El hombre obedeció, sin imaginar para qué necesitaba una cartera en ese momento. Ella hurgó en el fondo y sacó un envoltorio pequeñísimo.

– Lo compré hace tiempo -dijo, antes de revelar lo que ocultaba el paquete.

Era una piedrecita negra y brillante, engarzada a una argolla en forma de mano. Mercedes la enganchó a la manta que envolvía a su hija, usando un imperdible.

– Cuando sea mayor se la colgaré al cuello con una cadena de oro -anunció-. Es contra el mal de ojo.

Pepe no hizo ningún comentario. ¿Cómo hubiera podido negarse a semejante petición, teniendo una madre que se pasaba la vida viendo duendes y que había legado esa maldición a su mujer y, posiblemente, a la pequeña que ahora dormía junto a ellos?

– ¿Ya están listos para inscribirla? -preguntó una voz desde la puerta.

– Preferimos bautizarla.

– Por supuesto -respondió la monjita-, pero primero hay que inscribirla. ¿Ya han pensado en un nombre?

Ambos se miraron.
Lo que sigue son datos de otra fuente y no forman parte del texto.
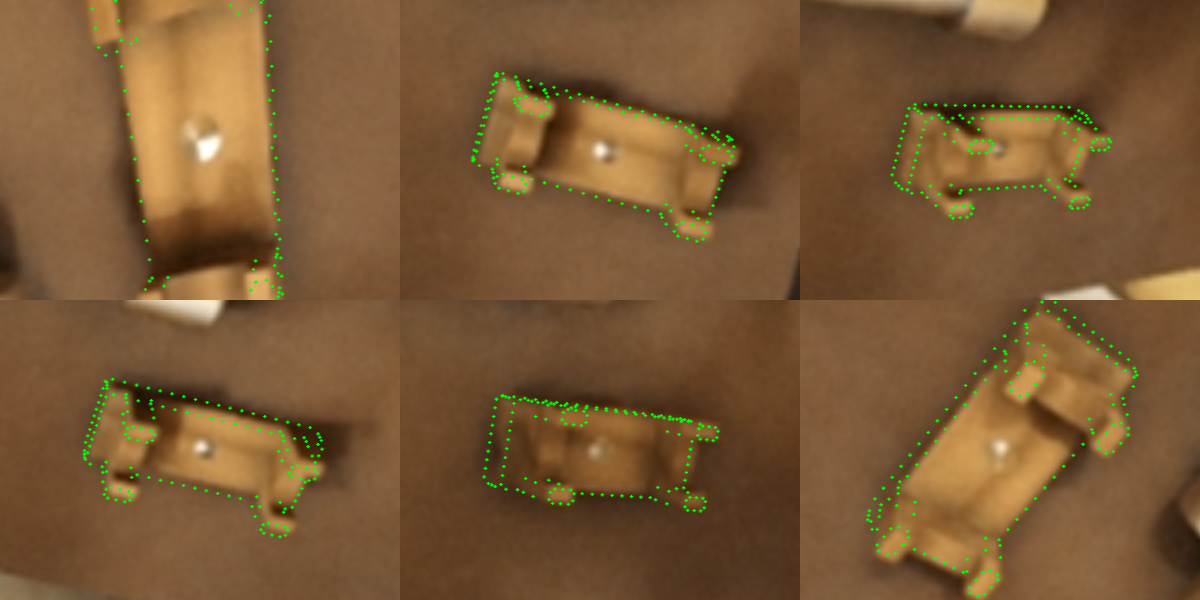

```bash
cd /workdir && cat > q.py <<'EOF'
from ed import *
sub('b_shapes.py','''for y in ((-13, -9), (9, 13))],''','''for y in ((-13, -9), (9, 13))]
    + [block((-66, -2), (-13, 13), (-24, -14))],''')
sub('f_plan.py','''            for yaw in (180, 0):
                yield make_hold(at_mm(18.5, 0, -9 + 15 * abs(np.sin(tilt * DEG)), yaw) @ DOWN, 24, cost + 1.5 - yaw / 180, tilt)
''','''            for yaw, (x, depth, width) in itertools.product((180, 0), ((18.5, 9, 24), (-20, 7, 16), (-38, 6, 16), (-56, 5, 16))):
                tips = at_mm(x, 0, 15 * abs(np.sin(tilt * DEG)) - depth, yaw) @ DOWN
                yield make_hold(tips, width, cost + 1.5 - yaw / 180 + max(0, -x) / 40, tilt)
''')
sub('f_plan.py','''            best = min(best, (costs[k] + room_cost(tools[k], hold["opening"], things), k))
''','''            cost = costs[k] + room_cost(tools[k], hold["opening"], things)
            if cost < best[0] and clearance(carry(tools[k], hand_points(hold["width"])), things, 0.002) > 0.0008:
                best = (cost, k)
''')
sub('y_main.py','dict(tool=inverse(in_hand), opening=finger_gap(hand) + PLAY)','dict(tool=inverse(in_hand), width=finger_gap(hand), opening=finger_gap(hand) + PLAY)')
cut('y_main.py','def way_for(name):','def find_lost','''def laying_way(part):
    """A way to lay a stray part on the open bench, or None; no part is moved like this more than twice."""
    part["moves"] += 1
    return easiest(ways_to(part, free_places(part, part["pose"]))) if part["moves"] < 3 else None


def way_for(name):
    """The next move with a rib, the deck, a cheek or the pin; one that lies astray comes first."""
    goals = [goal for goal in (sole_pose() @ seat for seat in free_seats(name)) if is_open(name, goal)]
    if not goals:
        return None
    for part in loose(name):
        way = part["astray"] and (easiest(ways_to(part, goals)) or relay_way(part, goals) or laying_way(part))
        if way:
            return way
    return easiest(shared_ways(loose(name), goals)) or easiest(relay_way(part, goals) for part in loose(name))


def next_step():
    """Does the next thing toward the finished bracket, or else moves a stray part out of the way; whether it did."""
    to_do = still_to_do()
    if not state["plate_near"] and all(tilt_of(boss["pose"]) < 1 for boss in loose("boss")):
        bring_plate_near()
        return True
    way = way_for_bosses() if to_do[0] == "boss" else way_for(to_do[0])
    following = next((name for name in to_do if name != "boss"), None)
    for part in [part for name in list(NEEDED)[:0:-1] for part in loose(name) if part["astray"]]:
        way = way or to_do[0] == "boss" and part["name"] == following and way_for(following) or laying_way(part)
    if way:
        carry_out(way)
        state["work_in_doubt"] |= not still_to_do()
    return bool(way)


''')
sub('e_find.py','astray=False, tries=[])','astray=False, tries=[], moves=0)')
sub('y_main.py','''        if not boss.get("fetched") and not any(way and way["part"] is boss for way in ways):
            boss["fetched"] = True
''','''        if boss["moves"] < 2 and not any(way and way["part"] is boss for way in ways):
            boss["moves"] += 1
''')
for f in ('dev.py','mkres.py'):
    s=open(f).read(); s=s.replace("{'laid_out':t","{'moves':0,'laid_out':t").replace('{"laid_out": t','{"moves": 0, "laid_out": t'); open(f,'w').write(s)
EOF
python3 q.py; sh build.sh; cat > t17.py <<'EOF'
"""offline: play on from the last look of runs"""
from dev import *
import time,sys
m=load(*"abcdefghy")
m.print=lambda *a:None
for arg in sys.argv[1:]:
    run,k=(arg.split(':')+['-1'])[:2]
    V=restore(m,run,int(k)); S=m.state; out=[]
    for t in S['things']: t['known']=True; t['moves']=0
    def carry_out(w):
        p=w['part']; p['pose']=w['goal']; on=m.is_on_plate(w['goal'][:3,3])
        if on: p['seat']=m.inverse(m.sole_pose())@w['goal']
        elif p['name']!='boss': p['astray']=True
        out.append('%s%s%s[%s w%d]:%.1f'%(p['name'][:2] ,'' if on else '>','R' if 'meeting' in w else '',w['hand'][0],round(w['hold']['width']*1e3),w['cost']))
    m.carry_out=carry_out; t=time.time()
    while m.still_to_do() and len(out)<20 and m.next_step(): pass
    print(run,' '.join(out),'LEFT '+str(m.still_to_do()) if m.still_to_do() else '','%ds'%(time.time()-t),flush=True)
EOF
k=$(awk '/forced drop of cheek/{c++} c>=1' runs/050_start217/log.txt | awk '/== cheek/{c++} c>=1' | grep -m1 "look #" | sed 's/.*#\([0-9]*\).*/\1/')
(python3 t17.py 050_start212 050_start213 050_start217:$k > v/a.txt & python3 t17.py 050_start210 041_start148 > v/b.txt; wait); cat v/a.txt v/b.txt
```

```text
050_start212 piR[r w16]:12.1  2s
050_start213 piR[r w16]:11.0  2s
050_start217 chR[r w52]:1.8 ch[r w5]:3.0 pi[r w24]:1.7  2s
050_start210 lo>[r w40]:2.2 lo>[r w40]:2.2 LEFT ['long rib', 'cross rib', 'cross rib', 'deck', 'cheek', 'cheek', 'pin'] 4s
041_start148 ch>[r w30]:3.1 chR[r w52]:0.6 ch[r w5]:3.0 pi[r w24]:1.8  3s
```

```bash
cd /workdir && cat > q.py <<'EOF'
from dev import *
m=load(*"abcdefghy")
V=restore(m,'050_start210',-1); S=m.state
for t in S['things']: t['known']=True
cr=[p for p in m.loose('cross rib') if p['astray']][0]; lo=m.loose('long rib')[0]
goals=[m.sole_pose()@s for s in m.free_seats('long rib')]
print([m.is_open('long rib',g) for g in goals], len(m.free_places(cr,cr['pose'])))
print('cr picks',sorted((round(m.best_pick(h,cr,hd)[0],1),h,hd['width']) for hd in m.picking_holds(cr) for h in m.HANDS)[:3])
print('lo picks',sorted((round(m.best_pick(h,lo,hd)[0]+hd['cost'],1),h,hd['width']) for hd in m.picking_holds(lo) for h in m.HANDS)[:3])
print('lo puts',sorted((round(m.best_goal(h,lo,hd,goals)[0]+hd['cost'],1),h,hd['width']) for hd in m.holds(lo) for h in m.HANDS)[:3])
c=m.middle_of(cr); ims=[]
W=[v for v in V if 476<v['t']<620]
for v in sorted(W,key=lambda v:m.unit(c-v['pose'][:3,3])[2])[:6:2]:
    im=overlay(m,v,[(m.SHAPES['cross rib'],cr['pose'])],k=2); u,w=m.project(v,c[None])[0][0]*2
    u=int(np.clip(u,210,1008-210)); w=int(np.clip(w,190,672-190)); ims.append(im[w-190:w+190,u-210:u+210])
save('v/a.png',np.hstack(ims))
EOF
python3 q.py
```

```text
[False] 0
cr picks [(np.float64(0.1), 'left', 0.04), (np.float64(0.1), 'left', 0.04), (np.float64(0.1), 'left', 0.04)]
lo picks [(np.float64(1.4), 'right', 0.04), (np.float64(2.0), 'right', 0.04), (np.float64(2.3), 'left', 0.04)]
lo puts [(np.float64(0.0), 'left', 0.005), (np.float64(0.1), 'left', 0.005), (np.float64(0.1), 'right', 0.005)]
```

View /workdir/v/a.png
Por alguna razón, siempre habían creído que tendrían un hijo, pero Mercedes recordó un nombre de mujer que siempre le había gustado; un nombre dulce y, a la vez, henchido de fuerza.

– Le pondremos Amalia.

CUARTA PARTE. Pasión y muerte en el Año del Tigre

De los apuntes de Miguel

A ÉSE NO LO SALVA NI EL MÉDICO CHINO:

Así se dice todavía en Cuba ante un caso de enfermedad incurable y, por extensión, a quienes enfrentan situaciones de mucha gravedad. Se supone que la frase alude a uno de los médicos chinos que llegaron a la isla en la segunda mitad del siglo XIX -según algunos, Chan Bombiá, que desembarcó en 1858; según otros, Kan Shi Kon, que murió en 1885-. De cualquier manera, se trata del homenaje popular a los galenos chinos, que lograron curas asombrosas e inexplicables en la Cuba colonial.

Oh, vida

Después de arrimar su auto a la acera, el chofer se bajó para abrir la puerta. La mujer salió, enfundada en un apretadísimo traje verde, y el hombre estuvo a punto de hacer una reverencia, pero hizo un esfuerzo y sólo se inclinó un poco.

– ¿Cuánto le debo? -dijo ella, abriendo la cartera.